Imagine you spill some coffee on the kitchen floor, and then you clean it up. You clean it up such that the floor is now cleaner than it was before you spilled the coffee. Physical activity turns on all of these repair-and-maintenance mechanisms, and because you don’t want to undershoot, you overshoot. The result is a benefit. We never evolved not to be physically active, and we never evolved not to turn these on. Otherwise, exercise would be bad for us, and even the most hard-hearted cynic agrees that exercise is not bad for you.

Why do you distinguish between physical activity and exercise?

Physical activity is just moving and using your body to do something, such as gardening, hunting and gathering, or going shopping. Exercise is discretionary voluntary physical activity for the sake of health and fitness. It’s a very modern activity—lifting weights and getting on a treadmill have no function other than health and fitness. As the world has changed, we’ve replaced human labor with machines, and we now have to do something really weird, which is to exercise.

How do these ideas fit with the “grandmother hypothesis,” this concept that we live beyond our ability to pass genes to future generations so we can help nurture children during their lengthy period of maturation?

We’re saying that the physical activity proposed by the grandmother hypothesis—and we shouldn’t leave grandfathers out—that physical activity is also part of the way in which the health span has increased. Physical activity is both a consequence and a cause of that elongated health span.

In the essay, you highlight the protective effects of physical activity as we age, particularly against cancer and heart disease. How is that thought to work?

Most people know that physical activity is important to prevent heart disease, but the evidence on the importance of physical activity in preventing cancer is also substantial.

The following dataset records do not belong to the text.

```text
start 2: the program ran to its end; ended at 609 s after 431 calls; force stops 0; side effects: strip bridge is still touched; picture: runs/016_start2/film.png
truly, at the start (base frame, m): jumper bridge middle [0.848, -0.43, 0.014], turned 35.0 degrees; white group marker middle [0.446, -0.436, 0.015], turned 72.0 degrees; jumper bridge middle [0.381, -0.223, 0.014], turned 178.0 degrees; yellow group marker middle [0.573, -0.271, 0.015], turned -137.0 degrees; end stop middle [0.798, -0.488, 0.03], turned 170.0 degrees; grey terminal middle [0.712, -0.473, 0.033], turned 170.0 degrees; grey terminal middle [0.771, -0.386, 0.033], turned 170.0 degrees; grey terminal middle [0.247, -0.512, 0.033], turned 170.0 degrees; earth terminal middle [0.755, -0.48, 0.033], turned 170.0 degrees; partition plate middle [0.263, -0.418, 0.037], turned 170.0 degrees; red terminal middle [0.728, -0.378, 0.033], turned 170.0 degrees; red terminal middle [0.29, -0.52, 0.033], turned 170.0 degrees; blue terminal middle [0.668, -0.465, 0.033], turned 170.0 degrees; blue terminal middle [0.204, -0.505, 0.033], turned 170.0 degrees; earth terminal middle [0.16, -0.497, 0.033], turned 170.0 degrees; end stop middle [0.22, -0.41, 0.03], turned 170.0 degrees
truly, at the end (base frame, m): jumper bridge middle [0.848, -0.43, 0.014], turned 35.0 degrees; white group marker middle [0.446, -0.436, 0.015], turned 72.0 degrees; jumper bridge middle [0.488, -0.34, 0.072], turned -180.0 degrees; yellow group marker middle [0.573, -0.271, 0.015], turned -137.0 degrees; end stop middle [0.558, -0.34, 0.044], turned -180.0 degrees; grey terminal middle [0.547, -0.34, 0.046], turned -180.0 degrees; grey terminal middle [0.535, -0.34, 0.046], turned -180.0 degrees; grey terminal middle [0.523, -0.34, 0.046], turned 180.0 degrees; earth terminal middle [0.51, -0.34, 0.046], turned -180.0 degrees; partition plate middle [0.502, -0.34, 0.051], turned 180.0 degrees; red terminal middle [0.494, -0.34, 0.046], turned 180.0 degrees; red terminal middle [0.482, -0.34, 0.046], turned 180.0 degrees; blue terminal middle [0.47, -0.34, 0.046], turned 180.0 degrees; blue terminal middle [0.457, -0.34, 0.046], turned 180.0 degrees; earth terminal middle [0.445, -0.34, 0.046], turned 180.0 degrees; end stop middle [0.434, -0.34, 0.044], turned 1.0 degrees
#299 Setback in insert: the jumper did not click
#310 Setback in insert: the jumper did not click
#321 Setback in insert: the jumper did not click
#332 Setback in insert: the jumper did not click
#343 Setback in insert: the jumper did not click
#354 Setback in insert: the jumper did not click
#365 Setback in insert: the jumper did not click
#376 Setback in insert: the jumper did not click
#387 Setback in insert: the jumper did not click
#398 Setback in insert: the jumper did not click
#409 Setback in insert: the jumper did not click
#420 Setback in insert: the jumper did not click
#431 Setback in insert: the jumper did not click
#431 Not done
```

Physical activity lowers estrogen and progesterone levels and lowers risk for breast cancer quite substantially—by some estimates by 30 percent to 40 percent. There are other factors—reducing inflammation, for example. One of the things that physical activity does is: it causes your muscles to produce anti-inflammatory molecules, and muscle is a major regulator of inflammation. Physical activity also lowers blood sugar levels, and most cancer cells are kind of sugar-hungry. Physical activity lowers levels of insulin, and insulin is associated with increased risk of cancer. For almost every cancer, there are activity effects that have been shown, some quite dramatic.

For heart disease, one of the reasons that cardio exercise is so beneficial is that it promotes a suite of responses that keep our arteries elastic, increase capillary growth and make the heart stronger. All of these prevent hypertension and congestive heart failure and decrease risk of atherosclerosis. There’s compelling evidence that physical activity is good for the cardiovascular system, because of these repair-and-maintenance mechanisms. You’ve got to stress the system in order to get benefit. You don’t need pain, but maybe you need strain. Perhaps the saying should be “no strain, no gain.”

How much physical activity would it take for us to match the “dose” that earlier humans got?

[My colleagues and I reviewed] some evidence that hunter-gatherers get about two and a quarter hours of moderate to vigorous physical activity a day, and those doses are clearly protective. But there are plenty of epidemiological and longitudinal studies showing that lower doses also are protective.

We have this idea that, as we get older, it’s normal to take it easy, retire, be less active. But we also know that physical activity is really important for health. And as people get older, it becomes more important, not less important. You don’t need to run marathons or bike across America or swim the English Channel. Just moderate levels of physical activity are incredibly beneficial.